The essays in this volume testify to the variety of theological responses to the critical and aesthetic contributions of postmodernism and the complex cultural logics of postmodernity. They testify also to the implosion of secularism while, simultaneously, they attempt to think creatively beyond it. Theologians are never above and beyond the cultural situation in which they work. Theological dis­course not only employs the language of its times, but also inhabits many of its dreams and aspirations. Hence the question must arise as to the commodifica­tions and fetishisms of its own projects. There is no room for a dogmatism that is not strategic, for polemic which is not self-consciously rhetorical, for categori­cal assertion which does not foreground its poeisis. Theology, too, is mediated and mediates, encultures and is encultured. It is a discourse which, as I have argued, has public relevance and can offer certain cultural critiques and insights. But it is a discourse. It traffics in signs and seeks to make its own beliefs believable. It must, on the one hand, make judgments while, on the other, rendering itself vul­nerable to interruption, critical reflection, contestation, and engagement. There is no moral high ground.

For a long time I wrestled with the attempt to situate the essays in this volume with respect to various categories elaborated in an earlier essay on postmodern theology' – liberal and conservative postmodern theology, postliberal and radical orthodox theology. But the categories did not hold.

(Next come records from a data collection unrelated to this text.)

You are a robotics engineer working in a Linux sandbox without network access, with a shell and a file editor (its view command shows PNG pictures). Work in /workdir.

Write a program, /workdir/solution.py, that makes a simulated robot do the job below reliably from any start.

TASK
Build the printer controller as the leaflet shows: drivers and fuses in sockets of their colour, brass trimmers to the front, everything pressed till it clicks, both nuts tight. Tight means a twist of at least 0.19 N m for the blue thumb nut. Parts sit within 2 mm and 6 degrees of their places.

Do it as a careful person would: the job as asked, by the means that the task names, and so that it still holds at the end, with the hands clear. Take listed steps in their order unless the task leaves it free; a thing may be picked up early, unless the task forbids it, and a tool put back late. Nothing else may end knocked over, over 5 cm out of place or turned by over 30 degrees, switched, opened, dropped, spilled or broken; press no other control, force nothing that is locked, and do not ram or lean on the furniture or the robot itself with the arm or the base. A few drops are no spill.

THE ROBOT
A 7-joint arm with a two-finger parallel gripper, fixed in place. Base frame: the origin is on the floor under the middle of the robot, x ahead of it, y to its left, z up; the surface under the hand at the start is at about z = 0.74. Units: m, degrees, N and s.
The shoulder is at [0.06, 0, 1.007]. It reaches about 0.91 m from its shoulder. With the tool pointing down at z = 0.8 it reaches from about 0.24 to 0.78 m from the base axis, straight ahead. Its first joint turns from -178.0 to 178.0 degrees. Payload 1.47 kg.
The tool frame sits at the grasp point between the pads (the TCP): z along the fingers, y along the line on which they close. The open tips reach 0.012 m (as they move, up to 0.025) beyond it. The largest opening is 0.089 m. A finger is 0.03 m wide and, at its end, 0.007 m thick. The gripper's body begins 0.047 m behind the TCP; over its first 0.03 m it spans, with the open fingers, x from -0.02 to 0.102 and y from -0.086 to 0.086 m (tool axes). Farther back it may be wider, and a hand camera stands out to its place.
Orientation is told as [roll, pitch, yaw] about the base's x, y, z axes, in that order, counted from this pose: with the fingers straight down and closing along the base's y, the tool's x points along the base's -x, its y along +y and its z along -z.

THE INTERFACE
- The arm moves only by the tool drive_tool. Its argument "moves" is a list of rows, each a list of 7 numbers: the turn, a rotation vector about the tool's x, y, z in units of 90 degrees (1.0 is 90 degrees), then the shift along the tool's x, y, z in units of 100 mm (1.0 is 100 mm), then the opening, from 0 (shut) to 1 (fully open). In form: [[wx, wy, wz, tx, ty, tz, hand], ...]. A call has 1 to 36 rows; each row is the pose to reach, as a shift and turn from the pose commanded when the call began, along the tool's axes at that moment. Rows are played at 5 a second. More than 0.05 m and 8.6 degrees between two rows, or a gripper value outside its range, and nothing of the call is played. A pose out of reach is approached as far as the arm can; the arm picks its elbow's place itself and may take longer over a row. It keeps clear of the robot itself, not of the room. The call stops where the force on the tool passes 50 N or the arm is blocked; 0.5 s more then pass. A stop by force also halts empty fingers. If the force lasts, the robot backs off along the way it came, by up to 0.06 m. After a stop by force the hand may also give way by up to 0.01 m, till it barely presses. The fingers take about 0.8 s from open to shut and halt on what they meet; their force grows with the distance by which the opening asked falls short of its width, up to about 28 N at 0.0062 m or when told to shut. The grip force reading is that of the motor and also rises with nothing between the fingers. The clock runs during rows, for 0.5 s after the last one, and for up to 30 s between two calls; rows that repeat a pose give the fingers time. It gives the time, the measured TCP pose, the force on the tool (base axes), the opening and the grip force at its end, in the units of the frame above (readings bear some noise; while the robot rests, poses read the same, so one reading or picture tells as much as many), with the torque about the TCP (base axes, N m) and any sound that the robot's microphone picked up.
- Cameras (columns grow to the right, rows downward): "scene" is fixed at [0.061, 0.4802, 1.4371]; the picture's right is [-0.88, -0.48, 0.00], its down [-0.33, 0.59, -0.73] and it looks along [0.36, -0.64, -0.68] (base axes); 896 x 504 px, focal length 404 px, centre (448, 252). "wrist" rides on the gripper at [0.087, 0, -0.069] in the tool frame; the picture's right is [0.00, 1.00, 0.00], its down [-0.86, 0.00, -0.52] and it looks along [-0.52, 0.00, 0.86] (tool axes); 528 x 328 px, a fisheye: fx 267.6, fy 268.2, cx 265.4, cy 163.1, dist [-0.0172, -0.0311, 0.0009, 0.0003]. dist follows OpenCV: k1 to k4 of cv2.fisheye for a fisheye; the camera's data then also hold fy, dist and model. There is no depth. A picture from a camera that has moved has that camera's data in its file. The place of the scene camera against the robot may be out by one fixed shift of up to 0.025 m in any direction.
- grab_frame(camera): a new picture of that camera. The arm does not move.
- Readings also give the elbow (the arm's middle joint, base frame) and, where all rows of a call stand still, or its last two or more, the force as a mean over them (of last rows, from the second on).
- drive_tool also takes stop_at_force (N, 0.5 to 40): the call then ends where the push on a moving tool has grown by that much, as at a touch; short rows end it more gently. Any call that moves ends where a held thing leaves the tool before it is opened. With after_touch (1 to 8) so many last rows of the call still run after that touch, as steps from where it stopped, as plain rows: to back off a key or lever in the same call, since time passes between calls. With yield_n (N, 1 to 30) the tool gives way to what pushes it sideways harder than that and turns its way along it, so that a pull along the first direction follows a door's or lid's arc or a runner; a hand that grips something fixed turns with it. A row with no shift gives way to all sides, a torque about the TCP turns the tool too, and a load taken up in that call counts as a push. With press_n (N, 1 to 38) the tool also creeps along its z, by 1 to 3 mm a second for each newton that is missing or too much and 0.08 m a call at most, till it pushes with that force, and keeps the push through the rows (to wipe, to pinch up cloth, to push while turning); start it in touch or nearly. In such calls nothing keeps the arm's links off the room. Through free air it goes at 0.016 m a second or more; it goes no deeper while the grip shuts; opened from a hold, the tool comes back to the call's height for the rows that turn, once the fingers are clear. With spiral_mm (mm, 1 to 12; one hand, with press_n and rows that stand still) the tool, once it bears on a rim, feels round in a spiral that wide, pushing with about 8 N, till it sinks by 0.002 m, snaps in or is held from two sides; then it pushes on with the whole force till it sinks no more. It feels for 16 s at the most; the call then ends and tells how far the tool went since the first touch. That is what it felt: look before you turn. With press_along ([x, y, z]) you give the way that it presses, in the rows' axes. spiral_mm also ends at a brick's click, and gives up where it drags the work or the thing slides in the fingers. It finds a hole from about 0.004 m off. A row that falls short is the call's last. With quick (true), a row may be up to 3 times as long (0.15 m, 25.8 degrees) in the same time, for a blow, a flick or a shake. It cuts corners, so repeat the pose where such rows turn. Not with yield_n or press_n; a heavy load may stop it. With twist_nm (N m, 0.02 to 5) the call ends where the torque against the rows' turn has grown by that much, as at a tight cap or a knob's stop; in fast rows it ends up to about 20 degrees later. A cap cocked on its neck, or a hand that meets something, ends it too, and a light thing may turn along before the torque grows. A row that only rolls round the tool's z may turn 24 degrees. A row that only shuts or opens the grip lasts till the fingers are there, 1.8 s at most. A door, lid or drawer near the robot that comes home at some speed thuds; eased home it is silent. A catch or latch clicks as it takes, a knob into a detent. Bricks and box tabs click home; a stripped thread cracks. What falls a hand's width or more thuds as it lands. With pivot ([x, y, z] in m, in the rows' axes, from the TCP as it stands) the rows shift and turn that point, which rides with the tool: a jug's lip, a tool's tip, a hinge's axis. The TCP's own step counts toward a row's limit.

There are too many shades of liberal to conservative theological thinking, too many people working creatively between the positions, say, of Thomas Altizer and Don Cupitt on the one hand, and Jean-Luc Marion on the other. The development of the postlib­eral position, the emergence of a constructive theological project in the United States (associated with Kathryn Tanner, Serene Jones, and Mary McClintock Fulkerson, among others), has close concerns with those of radical orthodoxy. Hence, the categories collapsed because they proved unhelpful, too reductive, and too restrictive.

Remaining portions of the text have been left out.